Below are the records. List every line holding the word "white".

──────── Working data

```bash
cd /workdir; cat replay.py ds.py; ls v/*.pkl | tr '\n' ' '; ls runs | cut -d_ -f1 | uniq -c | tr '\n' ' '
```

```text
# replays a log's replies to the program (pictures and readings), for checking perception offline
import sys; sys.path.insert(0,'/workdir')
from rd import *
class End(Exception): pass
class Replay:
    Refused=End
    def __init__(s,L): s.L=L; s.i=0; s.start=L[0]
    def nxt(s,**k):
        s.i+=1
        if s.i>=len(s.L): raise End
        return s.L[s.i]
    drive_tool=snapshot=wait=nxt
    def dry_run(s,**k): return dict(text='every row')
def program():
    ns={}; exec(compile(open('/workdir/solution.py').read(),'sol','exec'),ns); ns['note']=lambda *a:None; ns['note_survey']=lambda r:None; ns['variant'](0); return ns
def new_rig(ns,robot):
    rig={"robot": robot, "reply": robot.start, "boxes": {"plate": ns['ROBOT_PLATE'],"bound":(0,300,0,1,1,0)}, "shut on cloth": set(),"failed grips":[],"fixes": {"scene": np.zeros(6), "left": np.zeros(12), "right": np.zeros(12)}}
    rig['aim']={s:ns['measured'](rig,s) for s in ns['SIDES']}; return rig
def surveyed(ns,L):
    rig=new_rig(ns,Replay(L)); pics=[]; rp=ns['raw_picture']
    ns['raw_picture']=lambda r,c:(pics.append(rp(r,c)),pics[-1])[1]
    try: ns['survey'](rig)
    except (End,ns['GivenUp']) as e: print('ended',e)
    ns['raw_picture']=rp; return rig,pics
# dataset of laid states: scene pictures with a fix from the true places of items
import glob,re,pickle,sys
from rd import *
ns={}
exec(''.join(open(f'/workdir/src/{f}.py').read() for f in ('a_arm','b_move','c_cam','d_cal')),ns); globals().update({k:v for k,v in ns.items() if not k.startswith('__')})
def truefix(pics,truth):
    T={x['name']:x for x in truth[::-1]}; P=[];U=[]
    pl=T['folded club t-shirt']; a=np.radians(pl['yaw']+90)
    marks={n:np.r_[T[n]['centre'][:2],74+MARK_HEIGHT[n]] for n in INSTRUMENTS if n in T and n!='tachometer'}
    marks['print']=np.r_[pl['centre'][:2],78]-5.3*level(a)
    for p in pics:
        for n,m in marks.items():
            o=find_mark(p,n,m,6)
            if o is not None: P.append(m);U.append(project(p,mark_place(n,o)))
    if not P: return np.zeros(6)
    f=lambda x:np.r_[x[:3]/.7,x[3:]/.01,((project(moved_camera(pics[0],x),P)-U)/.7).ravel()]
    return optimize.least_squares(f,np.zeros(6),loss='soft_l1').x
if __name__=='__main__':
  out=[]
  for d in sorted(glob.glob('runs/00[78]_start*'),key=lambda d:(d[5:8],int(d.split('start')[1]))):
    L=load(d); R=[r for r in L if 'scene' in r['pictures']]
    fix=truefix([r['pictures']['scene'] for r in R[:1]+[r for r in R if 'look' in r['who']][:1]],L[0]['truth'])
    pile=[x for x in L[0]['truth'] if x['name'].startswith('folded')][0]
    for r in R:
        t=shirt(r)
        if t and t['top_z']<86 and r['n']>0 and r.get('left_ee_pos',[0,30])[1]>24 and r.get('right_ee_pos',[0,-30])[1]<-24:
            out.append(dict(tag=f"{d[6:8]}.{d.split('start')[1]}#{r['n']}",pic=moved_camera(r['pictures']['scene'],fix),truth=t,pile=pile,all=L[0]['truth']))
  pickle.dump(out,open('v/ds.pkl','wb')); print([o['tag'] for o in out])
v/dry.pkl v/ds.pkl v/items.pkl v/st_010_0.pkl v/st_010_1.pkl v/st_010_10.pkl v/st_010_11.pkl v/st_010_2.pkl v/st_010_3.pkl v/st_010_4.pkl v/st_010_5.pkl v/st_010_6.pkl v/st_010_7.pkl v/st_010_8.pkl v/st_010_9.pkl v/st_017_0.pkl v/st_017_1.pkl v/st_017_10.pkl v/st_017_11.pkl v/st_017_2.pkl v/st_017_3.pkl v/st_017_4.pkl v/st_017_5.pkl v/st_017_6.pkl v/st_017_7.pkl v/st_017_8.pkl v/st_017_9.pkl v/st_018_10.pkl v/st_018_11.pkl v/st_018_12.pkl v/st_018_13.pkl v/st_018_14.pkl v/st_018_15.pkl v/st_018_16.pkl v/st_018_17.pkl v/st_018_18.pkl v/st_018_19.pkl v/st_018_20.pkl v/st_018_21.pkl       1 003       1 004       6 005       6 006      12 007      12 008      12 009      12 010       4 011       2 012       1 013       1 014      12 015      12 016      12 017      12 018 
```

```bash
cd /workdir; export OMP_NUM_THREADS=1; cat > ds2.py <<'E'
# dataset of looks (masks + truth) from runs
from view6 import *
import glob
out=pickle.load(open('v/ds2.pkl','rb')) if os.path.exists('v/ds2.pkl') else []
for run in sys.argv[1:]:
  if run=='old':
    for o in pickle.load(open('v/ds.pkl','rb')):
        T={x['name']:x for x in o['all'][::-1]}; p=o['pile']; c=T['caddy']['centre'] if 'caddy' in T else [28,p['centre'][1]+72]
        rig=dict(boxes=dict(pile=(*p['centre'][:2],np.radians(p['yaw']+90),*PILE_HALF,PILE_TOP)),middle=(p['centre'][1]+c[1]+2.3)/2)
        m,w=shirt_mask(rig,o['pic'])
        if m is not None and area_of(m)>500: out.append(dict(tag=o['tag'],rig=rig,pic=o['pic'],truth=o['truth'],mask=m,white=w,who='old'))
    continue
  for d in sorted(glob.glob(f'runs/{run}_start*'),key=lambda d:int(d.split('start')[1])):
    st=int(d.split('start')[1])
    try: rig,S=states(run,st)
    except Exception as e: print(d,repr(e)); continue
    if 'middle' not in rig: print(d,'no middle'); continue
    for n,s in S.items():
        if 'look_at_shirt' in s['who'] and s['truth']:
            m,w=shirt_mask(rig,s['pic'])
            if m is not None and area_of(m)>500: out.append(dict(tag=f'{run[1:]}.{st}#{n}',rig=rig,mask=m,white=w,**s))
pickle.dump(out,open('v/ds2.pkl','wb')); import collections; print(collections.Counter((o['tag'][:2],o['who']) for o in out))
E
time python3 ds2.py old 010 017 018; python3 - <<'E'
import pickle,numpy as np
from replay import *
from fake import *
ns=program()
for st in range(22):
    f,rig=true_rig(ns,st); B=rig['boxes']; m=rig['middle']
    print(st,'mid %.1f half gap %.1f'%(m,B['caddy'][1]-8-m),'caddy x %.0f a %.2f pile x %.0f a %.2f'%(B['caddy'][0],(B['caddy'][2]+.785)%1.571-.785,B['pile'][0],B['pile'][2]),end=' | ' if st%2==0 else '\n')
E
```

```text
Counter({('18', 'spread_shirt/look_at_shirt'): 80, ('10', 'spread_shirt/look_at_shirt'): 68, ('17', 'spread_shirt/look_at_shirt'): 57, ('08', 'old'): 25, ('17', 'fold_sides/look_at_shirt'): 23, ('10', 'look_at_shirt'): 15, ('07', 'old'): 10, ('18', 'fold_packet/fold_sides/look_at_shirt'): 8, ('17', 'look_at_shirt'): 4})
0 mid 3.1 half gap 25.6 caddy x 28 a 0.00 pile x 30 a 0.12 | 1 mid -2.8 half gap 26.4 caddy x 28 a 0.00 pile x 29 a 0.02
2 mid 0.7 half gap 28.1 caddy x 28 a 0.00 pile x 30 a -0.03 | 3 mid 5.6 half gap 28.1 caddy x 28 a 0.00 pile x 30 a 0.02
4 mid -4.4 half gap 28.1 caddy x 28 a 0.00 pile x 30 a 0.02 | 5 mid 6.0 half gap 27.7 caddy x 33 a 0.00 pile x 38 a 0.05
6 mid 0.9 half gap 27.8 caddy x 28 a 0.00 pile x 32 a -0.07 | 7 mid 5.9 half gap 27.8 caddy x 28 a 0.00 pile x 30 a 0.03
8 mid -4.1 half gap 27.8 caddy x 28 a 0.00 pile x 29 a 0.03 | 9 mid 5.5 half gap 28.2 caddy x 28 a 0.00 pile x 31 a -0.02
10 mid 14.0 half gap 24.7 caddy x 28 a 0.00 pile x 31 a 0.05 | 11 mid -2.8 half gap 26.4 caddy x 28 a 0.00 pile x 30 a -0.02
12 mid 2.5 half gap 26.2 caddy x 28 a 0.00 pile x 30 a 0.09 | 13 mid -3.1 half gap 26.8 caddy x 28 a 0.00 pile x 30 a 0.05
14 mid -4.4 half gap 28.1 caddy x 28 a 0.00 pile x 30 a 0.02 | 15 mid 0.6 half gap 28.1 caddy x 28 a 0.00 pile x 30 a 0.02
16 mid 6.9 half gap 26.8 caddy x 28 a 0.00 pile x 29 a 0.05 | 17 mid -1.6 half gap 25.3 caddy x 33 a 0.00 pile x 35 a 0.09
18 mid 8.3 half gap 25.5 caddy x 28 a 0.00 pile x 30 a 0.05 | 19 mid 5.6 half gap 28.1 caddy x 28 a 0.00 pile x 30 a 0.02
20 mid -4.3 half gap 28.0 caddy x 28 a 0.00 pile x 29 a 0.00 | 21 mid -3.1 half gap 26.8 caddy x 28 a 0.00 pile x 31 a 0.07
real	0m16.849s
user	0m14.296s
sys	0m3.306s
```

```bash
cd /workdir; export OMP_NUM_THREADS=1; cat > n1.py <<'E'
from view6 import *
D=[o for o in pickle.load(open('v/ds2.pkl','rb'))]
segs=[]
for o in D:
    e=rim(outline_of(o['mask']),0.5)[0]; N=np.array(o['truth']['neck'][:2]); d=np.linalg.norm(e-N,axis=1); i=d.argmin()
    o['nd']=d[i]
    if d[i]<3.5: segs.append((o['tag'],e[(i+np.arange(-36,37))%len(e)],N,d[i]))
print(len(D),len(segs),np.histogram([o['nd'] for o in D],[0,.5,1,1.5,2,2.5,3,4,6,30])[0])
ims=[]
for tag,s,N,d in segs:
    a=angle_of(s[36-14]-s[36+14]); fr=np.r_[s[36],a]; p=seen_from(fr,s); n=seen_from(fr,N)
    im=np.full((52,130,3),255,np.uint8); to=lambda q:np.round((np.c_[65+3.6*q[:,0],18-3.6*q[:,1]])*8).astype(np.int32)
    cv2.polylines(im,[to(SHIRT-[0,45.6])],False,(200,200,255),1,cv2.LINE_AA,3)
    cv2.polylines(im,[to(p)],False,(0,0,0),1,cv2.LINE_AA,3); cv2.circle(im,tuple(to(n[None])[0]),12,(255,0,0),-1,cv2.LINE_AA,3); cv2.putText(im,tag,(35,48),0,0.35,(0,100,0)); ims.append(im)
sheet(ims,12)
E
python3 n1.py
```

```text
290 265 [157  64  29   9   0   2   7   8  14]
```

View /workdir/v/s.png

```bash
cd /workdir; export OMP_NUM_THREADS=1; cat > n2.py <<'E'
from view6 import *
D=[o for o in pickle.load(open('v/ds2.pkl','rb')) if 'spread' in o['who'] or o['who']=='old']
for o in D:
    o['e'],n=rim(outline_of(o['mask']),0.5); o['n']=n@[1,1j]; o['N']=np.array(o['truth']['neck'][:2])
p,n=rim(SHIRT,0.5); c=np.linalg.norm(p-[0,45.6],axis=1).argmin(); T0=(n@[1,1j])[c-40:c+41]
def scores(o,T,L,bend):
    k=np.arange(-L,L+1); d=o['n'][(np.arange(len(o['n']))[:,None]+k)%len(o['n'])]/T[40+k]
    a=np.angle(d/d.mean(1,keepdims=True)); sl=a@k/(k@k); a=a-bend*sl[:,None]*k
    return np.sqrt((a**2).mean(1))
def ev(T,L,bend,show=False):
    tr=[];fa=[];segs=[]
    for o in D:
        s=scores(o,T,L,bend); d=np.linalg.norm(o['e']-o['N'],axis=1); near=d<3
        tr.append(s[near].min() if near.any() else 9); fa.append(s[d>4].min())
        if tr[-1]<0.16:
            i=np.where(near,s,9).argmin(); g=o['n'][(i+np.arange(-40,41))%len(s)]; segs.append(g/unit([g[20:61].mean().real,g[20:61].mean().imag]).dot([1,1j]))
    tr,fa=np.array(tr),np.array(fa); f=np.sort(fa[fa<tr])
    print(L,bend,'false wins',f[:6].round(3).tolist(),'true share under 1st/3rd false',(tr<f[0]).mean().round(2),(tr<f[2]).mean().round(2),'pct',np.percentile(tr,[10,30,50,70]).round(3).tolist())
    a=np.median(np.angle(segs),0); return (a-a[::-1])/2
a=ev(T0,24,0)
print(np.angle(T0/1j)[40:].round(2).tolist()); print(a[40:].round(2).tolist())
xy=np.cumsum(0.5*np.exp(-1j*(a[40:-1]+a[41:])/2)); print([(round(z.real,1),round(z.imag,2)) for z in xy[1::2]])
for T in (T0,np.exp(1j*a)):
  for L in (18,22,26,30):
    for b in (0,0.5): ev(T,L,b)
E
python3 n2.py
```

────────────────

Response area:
        if m is not None and area_of(m)>500: out.append(dict(tag=o['tag'],rig=rig,pic=o['pic'],truth=o['truth'],mask=m,white=w,who='old'))
            if m is not None and area_of(m)>500: out.append(dict(tag=f'{run[1:]}.{st}#{n}',rig=rig,mask=m,white=w,**s))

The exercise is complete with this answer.